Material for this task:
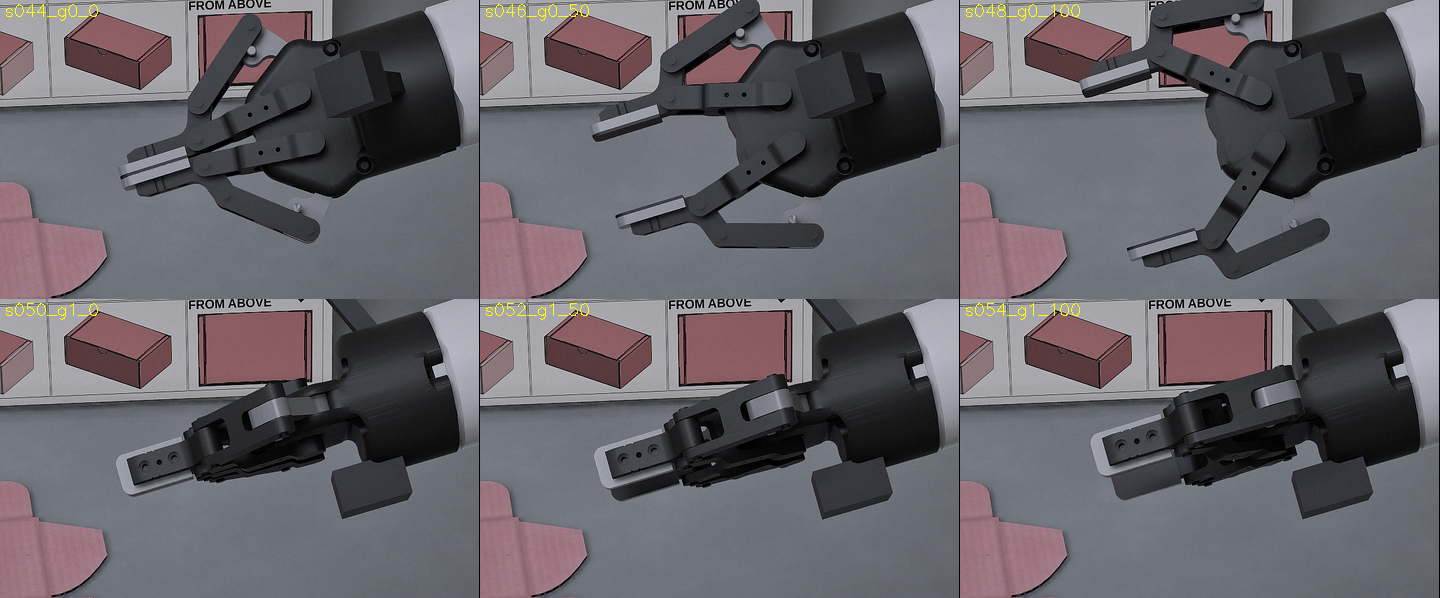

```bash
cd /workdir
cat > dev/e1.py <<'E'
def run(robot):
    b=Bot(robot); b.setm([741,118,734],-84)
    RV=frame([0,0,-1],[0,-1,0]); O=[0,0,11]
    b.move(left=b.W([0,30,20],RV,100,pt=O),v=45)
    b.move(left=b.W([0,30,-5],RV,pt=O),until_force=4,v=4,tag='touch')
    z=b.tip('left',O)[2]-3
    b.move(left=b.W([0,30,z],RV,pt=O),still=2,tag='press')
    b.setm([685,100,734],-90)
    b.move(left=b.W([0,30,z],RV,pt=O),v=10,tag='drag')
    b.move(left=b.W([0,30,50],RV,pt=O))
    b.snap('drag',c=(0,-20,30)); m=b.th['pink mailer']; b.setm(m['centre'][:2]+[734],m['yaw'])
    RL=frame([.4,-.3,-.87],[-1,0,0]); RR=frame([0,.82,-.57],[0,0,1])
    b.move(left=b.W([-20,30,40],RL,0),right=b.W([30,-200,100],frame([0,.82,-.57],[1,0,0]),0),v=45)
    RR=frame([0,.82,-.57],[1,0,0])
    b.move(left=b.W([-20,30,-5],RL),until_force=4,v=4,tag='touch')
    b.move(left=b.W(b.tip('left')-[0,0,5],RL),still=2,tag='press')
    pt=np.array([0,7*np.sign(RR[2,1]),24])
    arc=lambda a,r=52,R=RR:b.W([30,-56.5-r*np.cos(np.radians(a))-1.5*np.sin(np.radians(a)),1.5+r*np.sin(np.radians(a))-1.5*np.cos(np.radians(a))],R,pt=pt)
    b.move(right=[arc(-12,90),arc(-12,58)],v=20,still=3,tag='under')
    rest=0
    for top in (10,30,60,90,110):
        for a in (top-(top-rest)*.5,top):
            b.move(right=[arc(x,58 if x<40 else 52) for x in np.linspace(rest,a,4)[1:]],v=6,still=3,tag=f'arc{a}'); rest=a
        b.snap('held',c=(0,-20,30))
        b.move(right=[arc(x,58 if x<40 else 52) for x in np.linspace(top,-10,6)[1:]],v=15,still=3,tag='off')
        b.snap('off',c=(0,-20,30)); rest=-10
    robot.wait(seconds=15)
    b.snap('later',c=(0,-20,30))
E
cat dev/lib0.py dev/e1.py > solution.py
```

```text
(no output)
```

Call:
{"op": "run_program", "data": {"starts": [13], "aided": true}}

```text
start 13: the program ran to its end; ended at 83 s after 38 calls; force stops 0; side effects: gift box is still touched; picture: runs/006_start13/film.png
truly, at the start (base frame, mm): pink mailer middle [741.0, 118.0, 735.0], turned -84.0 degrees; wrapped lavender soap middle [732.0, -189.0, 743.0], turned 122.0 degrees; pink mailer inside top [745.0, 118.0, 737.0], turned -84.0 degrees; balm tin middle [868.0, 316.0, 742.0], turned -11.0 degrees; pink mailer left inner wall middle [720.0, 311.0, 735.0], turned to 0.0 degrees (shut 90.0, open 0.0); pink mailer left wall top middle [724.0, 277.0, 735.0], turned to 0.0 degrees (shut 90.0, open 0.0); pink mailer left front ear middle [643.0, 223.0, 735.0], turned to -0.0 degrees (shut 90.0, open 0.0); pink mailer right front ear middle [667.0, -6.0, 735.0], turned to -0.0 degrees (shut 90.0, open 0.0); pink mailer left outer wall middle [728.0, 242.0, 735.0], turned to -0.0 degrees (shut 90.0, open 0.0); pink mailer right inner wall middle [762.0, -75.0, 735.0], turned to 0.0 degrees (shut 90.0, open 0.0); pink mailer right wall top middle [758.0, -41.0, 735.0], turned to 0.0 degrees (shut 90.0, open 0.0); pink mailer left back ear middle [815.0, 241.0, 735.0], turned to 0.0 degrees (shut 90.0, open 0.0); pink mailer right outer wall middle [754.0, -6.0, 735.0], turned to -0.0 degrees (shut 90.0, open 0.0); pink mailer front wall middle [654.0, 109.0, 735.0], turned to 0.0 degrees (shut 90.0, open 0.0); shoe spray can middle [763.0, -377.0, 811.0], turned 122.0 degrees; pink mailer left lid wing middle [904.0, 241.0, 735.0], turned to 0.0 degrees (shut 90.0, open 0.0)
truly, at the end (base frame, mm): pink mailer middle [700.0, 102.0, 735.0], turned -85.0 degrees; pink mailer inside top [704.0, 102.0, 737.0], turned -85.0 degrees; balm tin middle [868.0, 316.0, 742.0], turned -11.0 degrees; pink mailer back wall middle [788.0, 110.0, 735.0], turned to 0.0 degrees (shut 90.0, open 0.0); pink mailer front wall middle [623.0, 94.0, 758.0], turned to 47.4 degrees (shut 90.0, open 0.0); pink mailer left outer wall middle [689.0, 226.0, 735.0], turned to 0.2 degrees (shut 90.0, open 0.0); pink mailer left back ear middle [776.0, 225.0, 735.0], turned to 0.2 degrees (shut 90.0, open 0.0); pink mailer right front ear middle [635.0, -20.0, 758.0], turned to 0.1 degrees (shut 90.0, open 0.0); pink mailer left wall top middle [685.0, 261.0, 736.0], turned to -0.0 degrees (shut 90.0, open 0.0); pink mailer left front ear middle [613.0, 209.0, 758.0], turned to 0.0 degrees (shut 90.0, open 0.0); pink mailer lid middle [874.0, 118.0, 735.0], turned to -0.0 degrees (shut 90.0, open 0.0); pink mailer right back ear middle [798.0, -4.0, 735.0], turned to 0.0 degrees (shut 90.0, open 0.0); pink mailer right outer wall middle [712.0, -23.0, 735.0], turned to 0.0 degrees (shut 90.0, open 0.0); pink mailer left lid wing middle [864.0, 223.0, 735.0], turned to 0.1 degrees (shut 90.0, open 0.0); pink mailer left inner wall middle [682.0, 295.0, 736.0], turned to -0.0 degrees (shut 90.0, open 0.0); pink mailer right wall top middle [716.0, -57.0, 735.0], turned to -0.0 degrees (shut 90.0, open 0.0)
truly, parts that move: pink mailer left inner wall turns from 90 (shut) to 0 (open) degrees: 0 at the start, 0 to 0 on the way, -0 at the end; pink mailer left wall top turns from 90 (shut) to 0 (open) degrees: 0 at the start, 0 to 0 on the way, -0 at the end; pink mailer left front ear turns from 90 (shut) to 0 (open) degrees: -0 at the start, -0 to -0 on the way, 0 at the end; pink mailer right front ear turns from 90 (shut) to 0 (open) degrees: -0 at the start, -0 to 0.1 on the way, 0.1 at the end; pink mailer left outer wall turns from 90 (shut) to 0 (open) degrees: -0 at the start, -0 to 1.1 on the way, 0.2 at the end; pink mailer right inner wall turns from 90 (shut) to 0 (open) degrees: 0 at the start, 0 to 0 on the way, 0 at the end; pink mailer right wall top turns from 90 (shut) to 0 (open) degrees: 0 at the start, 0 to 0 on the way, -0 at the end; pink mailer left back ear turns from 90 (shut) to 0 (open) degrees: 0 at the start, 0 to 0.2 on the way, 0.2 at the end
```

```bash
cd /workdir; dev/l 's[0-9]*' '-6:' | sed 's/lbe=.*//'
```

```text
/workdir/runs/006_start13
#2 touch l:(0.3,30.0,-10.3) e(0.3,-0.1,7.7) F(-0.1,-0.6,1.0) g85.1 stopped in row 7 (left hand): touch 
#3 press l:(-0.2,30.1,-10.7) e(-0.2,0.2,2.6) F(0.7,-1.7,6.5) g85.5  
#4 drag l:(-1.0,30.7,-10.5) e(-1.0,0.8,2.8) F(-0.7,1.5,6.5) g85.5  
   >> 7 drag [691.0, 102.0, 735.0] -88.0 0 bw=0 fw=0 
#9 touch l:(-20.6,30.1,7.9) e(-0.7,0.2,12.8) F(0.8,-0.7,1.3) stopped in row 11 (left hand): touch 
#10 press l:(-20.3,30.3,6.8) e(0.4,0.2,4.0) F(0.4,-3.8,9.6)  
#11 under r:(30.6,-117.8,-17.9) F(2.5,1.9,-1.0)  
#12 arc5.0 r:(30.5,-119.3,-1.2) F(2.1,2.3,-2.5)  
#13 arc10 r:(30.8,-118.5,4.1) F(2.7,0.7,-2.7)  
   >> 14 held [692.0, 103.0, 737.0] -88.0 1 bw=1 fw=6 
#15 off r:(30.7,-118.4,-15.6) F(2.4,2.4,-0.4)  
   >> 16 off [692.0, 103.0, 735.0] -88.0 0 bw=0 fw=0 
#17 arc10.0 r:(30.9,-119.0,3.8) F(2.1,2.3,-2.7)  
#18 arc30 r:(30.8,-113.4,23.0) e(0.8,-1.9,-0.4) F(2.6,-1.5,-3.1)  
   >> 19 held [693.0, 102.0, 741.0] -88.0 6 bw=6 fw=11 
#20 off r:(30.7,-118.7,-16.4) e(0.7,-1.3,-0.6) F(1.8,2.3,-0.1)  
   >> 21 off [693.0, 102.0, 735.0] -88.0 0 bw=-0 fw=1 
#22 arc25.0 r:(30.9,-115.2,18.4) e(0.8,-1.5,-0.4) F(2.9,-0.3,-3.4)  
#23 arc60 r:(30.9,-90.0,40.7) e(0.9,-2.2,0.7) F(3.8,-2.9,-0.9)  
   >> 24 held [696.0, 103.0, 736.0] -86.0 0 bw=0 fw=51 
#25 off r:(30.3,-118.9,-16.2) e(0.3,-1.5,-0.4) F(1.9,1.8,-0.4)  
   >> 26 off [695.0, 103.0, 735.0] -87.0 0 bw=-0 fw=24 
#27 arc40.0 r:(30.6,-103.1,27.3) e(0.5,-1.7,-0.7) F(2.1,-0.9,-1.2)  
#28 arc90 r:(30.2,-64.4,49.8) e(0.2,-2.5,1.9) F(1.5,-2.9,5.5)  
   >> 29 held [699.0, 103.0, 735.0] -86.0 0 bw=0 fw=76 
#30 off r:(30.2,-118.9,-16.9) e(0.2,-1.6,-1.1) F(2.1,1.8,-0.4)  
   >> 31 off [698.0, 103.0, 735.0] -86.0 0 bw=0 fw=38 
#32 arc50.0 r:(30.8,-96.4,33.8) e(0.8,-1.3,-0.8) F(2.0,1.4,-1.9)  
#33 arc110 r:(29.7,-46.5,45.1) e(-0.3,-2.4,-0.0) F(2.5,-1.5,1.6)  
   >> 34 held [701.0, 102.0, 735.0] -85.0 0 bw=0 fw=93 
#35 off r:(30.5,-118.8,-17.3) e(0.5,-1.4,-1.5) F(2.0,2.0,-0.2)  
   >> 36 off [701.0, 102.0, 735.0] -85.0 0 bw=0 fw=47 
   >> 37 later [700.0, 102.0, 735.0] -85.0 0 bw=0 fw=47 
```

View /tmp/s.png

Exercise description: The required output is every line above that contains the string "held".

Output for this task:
        b.snap('held',c=(0,-20,30))
   >> 14 held [692.0, 103.0, 737.0] -88.0 1 bw=1 fw=6 
   >> 19 held [693.0, 102.0, 741.0] -88.0 6 bw=6 fw=11 
   >> 24 held [696.0, 103.0, 736.0] -86.0 0 bw=0 fw=51 
   >> 29 held [699.0, 103.0, 735.0] -86.0 0 bw=0 fw=76 
   >> 34 held [701.0, 102.0, 735.0] -85.0 0 bw=0 fw=93 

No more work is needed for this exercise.